Objective: To better understand chronic sleep problems among active-duty service members.
Methods: Medical records for active-duty service members who completed enhanced sleep assessments during an 18-month period beginning in October 2010 at the Walter Reed National Military Medical Centers' Psychiatry Continuity Service were retrospectively reviewed. Sleep assessment measures included the Pittsburgh Insomnia Rating Scale, the Alcohol Use Disorders Identification Test, the Zung Self-Rating Depression Scale, the Zung Self-Rating Anxiety Scale, the Posttraumatic Stress Disorder Checklist – Military Version, the Epworth Sleepiness Scale, the Pre-Sleep Arousal Scale, and a home sleep study.

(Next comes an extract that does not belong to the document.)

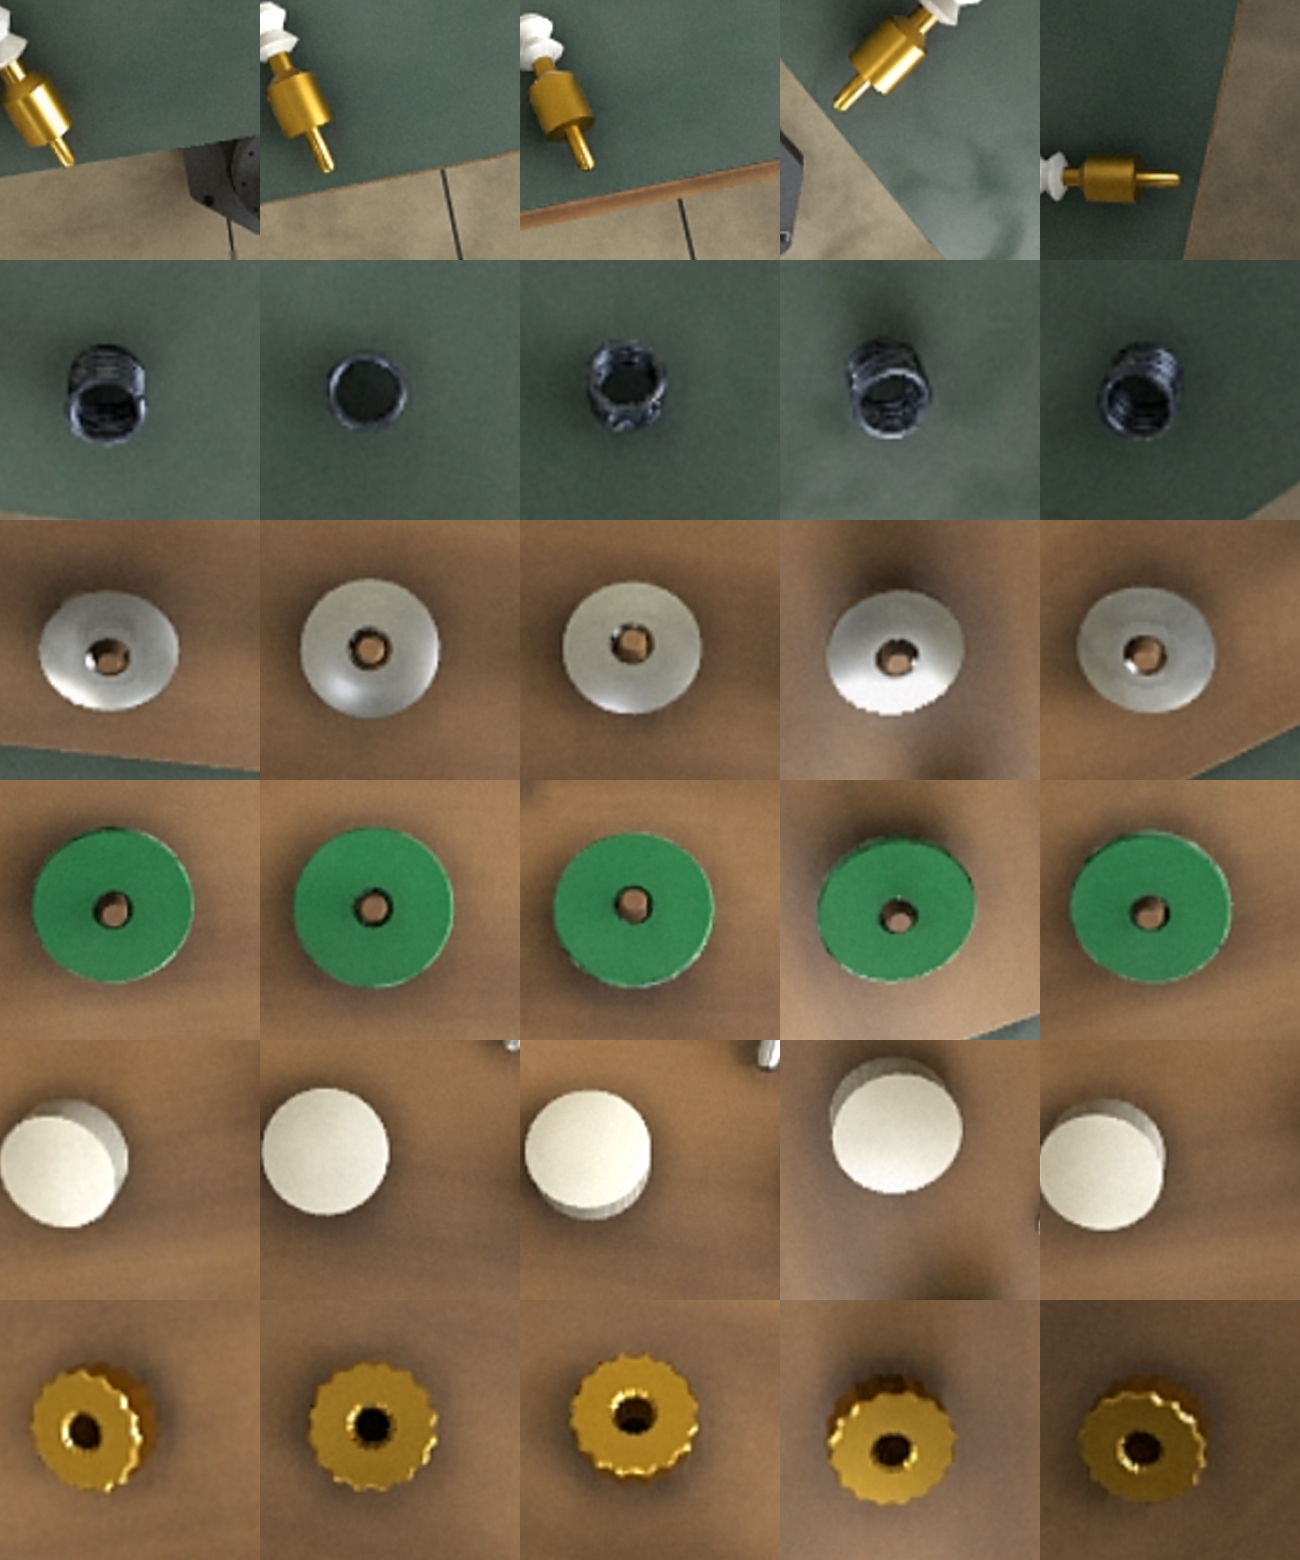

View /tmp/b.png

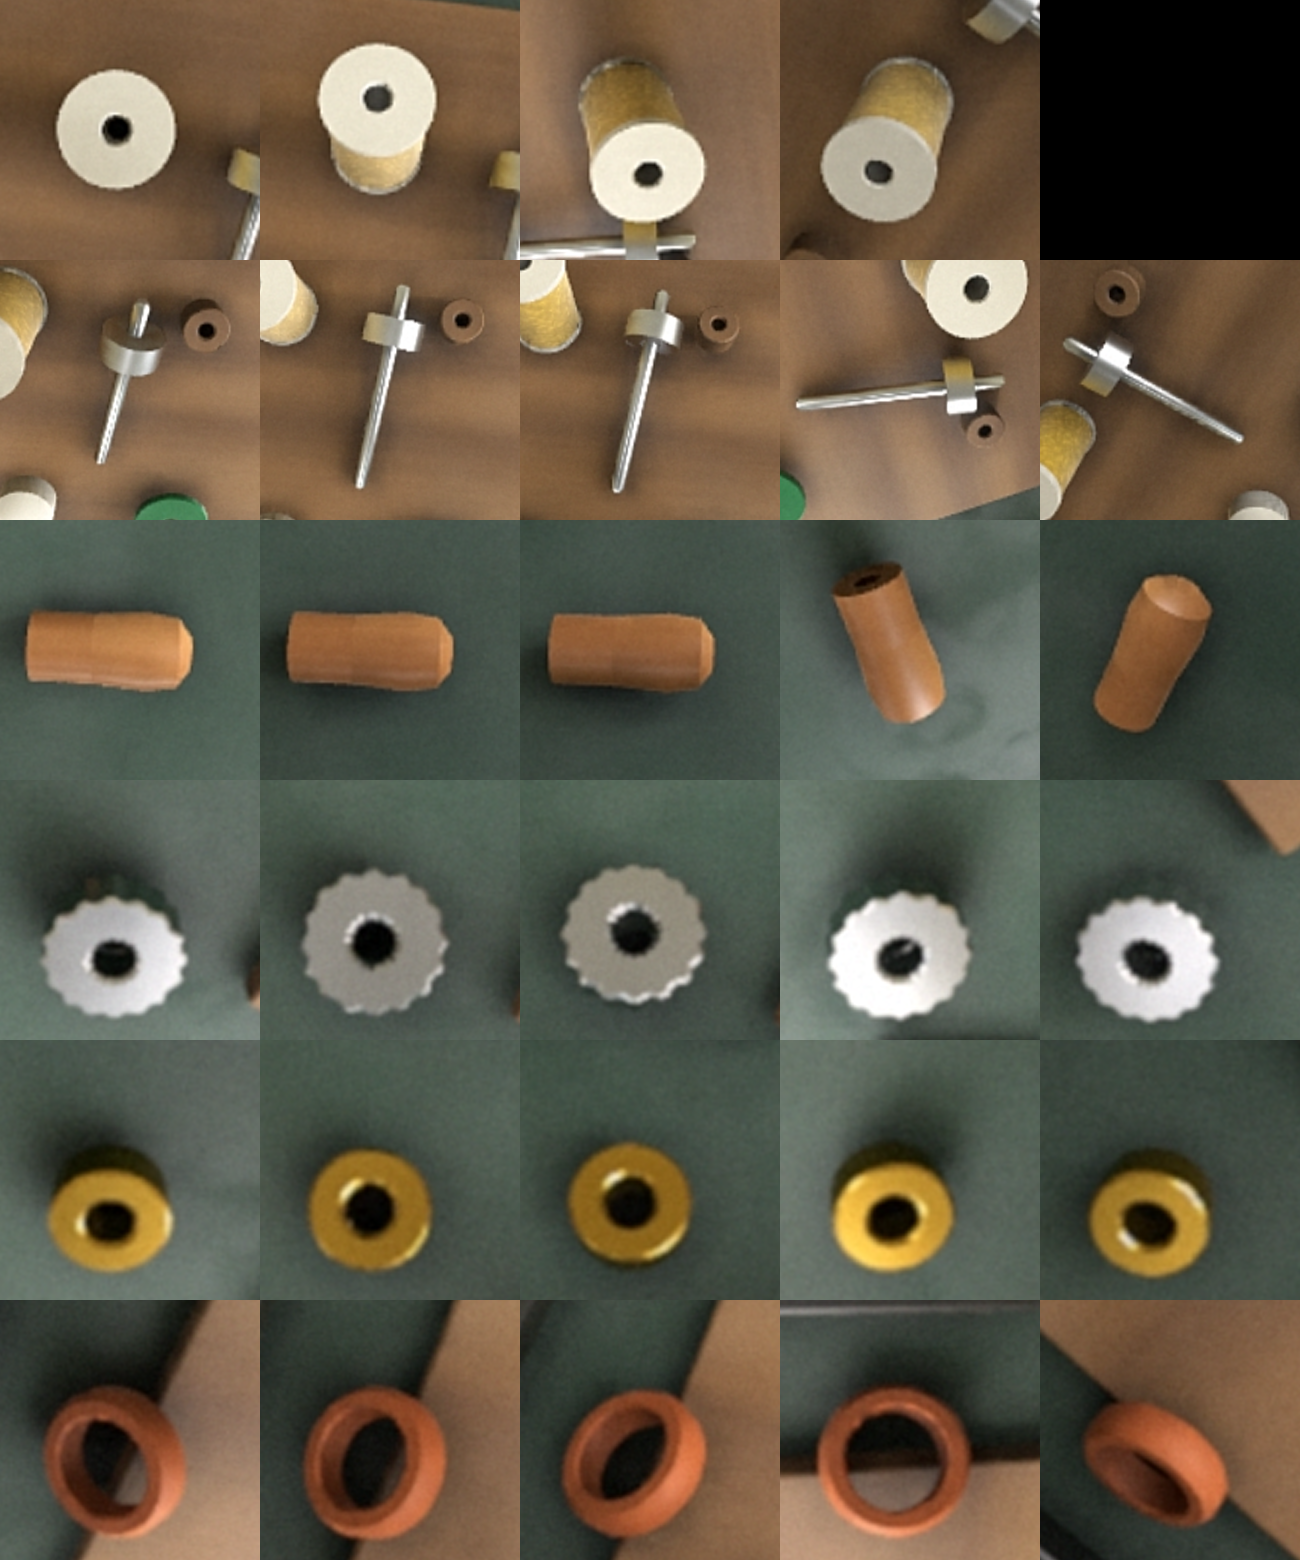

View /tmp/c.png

Results: A total of 76 records met the study criteria. Twenty-two participants (29%) had an apnea/hypopnea index that suggested mild to moderate sleep apnea. Service members with higher self-reported posttraumatic stress scores also reported a higher degree of both somatic and cognitive factors interfering with sleep initiation. Compared with those who had low self-reported posttraumatic stress scores, service members with high posttraumatic stress scores also had less total sleep time (mean difference, 38 minutes) and higher scores on the apnea/hypopnea index, the respiratory disturbance index, and the oxygen saturation index.
Conclusion: Enhanced sleep assessments that include traditional self-report tests and a home sleep study can help identify previously undiscovered behavioral and respiratory problems among service members, particularly those with higher posttraumatic stress scores.